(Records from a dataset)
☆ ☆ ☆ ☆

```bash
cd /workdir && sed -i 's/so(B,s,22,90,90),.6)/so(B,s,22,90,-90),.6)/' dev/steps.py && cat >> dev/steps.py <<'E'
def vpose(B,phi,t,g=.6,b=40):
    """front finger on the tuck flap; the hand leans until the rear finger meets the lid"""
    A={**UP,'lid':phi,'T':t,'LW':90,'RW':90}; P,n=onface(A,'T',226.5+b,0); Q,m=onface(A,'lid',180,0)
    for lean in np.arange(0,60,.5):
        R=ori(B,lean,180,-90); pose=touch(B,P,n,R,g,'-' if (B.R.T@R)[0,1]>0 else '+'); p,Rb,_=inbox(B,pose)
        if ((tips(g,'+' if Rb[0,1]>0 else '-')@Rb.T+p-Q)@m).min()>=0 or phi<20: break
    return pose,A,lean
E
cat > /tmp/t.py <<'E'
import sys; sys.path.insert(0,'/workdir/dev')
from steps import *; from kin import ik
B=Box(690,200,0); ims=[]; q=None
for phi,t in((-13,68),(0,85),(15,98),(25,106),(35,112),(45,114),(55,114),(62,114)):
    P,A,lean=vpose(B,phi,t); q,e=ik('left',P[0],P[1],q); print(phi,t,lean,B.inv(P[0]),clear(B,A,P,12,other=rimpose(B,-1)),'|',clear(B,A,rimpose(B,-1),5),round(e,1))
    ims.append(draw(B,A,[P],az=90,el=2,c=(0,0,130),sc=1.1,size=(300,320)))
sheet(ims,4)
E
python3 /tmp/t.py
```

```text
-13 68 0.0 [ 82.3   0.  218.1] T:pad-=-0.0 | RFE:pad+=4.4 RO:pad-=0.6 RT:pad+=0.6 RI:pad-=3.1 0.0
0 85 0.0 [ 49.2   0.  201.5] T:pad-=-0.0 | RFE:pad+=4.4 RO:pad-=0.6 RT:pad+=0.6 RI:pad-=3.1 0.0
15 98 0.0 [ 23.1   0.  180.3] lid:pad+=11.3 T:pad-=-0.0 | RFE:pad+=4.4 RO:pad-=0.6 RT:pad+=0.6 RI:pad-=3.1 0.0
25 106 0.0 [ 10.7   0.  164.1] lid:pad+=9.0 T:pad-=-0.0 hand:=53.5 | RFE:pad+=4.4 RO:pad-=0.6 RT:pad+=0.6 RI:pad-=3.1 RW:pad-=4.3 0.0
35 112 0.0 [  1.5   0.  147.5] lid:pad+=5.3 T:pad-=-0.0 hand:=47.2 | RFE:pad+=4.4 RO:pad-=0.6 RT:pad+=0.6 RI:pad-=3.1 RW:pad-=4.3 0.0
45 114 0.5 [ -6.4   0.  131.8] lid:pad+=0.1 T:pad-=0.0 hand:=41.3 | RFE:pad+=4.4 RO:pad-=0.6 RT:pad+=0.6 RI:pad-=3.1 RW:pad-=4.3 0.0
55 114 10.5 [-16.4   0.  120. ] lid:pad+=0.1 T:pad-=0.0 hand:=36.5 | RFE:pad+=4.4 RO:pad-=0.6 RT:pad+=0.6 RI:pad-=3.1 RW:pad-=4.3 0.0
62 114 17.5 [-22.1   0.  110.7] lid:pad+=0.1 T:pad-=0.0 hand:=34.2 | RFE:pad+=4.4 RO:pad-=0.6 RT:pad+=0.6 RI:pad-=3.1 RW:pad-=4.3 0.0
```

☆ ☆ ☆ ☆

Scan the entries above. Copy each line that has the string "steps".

cd /workdir && sed -i 's/so(B,s,22,90,90),.6)/so(B,s,22,90,-90),.6)/' dev/steps.py && cat >> dev/steps.py <<'E'
from steps import *; from kin import ik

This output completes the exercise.